5. The applicant is a lawyer and a member of the Georgian Bar Association.
6. The applicant was representing four defendant companies in a private civil dispute which was examined by the Tbilisi City Court sitting as a single judge, V.D. During the hearing of 4 November 2021, the applicant, noting a difference in the initial and amended civil claims of the claimant, asked the court to clarify the list of defendants. The applicant’s request led to an exchange between the judge and the applicant, the verbatim record of which reads as follows:
“Judge V.D.: Are you asking me?! Don’t you have access to the case file to find this out on your own?
The applicant: Because, your Honour, if [my clients] are not the defendants I have to stand up and sit elsewhere or I have to leave the courtroom. This is why you have to tell me whether my clients are the defendants in the present case. It appears to me that I am not asking for anything complicated.
Judge V.D.: No, you are not asking for anything complicated, but what you are asking for aims to delay the proceedings.
The applicant: If I may, Honourable Judge, speak respectfully, I urge you to speak respectfully because ...
Judge V.D.: In the present case we have already had hearings at which the list of the defendants was established.
The applicant: Honourable Judge, if I may, I am very sorry, but I have never addressed the court before with a similar statement, but there is a right to know whether one is a party to the proceedings or not, if you perceive this [request] as a delay in the proceedings, then one could think of other reasons ...”
7. As appears from the case file, the judge then turned off the recording equipment and invited the applicant to approach her in order to check the names of the defendants in the case file.
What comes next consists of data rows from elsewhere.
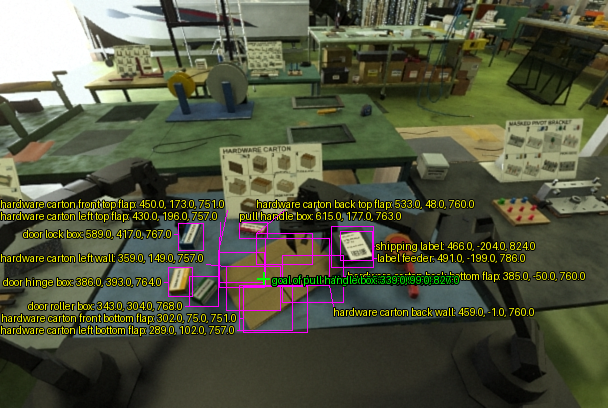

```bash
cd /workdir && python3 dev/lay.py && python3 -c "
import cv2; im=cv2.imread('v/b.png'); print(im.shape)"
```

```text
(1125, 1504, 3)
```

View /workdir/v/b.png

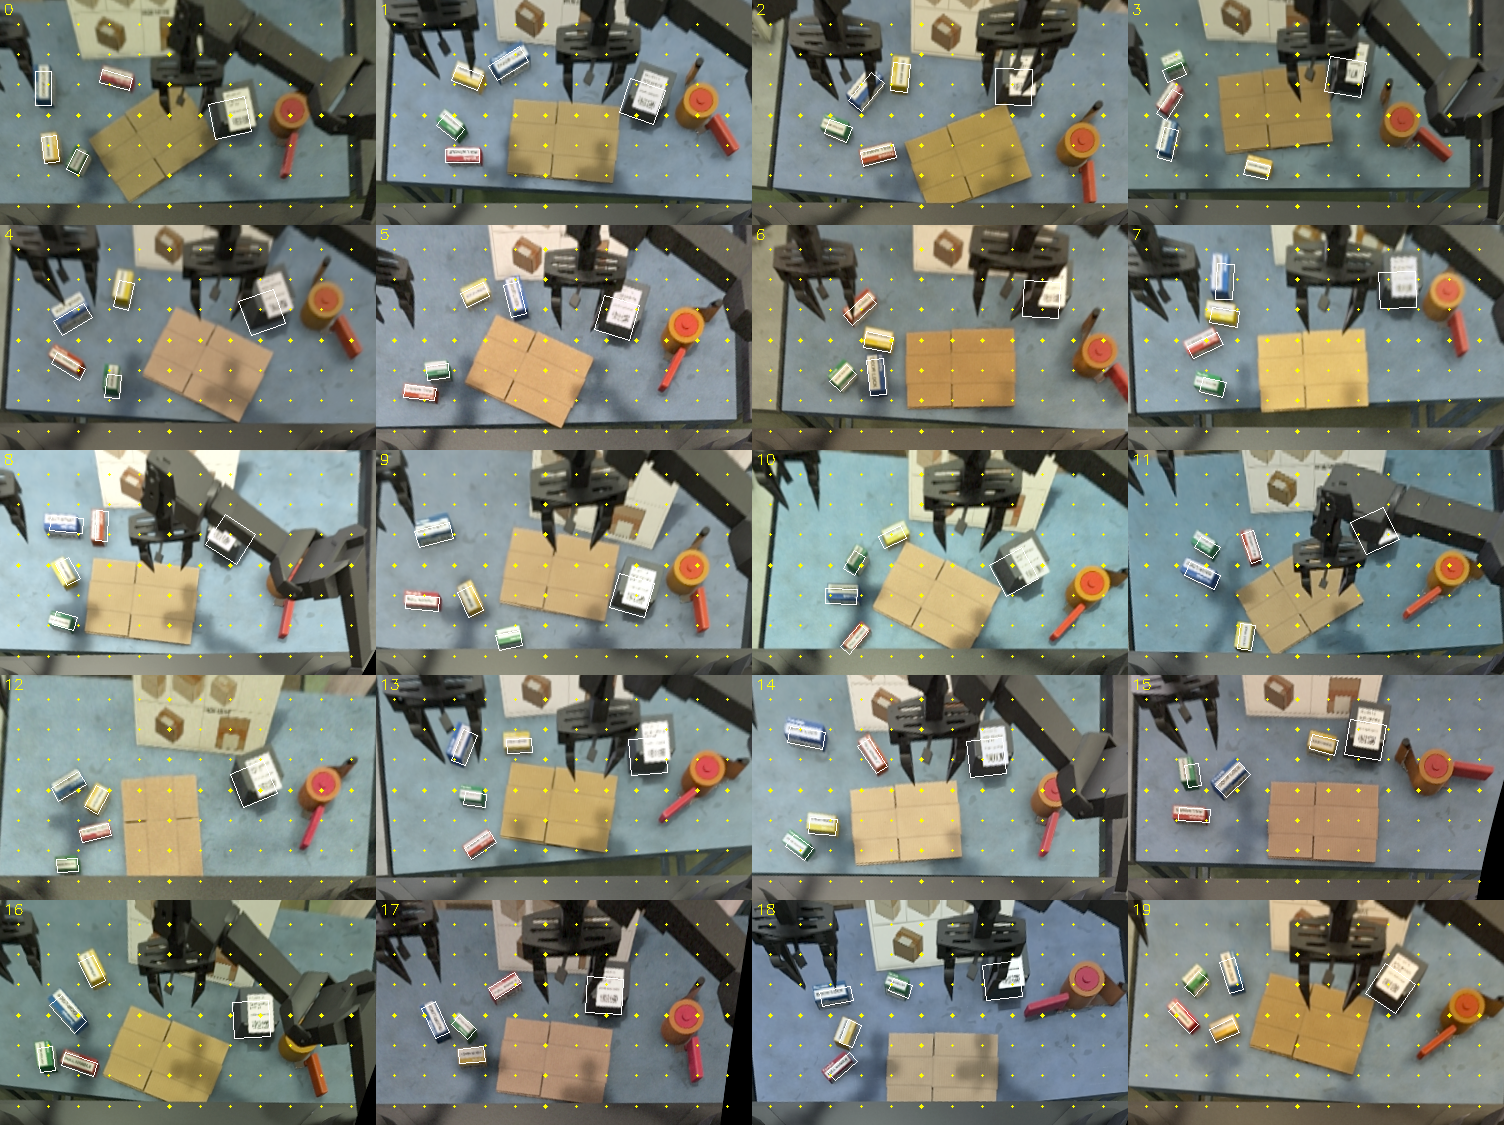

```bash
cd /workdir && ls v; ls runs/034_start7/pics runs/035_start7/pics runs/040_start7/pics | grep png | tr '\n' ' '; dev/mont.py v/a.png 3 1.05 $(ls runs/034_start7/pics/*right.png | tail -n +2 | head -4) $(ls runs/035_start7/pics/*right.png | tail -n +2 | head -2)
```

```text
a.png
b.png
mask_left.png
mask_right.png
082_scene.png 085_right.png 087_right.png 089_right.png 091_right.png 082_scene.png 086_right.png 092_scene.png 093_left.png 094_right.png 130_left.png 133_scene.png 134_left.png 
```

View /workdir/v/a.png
The applicant refused and instead asked the judge to turn the recorder back on. The exchange then continued as follows:
“Judge V.D.: Let’s turn on the recorder, Mr Lasha. The recorder was turned off in order to allow you to do something you were expected to do before today’s hearing, that is, if you had doubts [the applicant interrupting] – do not interrupt me [the applicant interrupting] – if a representative does not have an answer to the question as to why he is in the courtroom, I think that the representative [is expected] first of all to ask for the case file, acquaint himself with the material, and find out himself whether his client is a defendant or not.
...
Judge V.D.: ... that is, you are completely unaware as to whether you are representing a defendant in the present case. Once again I suggest that you ... get acquainted with the case, I give you this opportunity [the applicant interrupting] – look, you are not even listening to me, you have two minutes to state your position ...
The applicant: Just to clarify – I know who I am representing.
Judge V.D.: I have not finished yet [the applicant interrupts].
The applicant: [You are telling me] that I do not know who I am representing but I do know who I am representing.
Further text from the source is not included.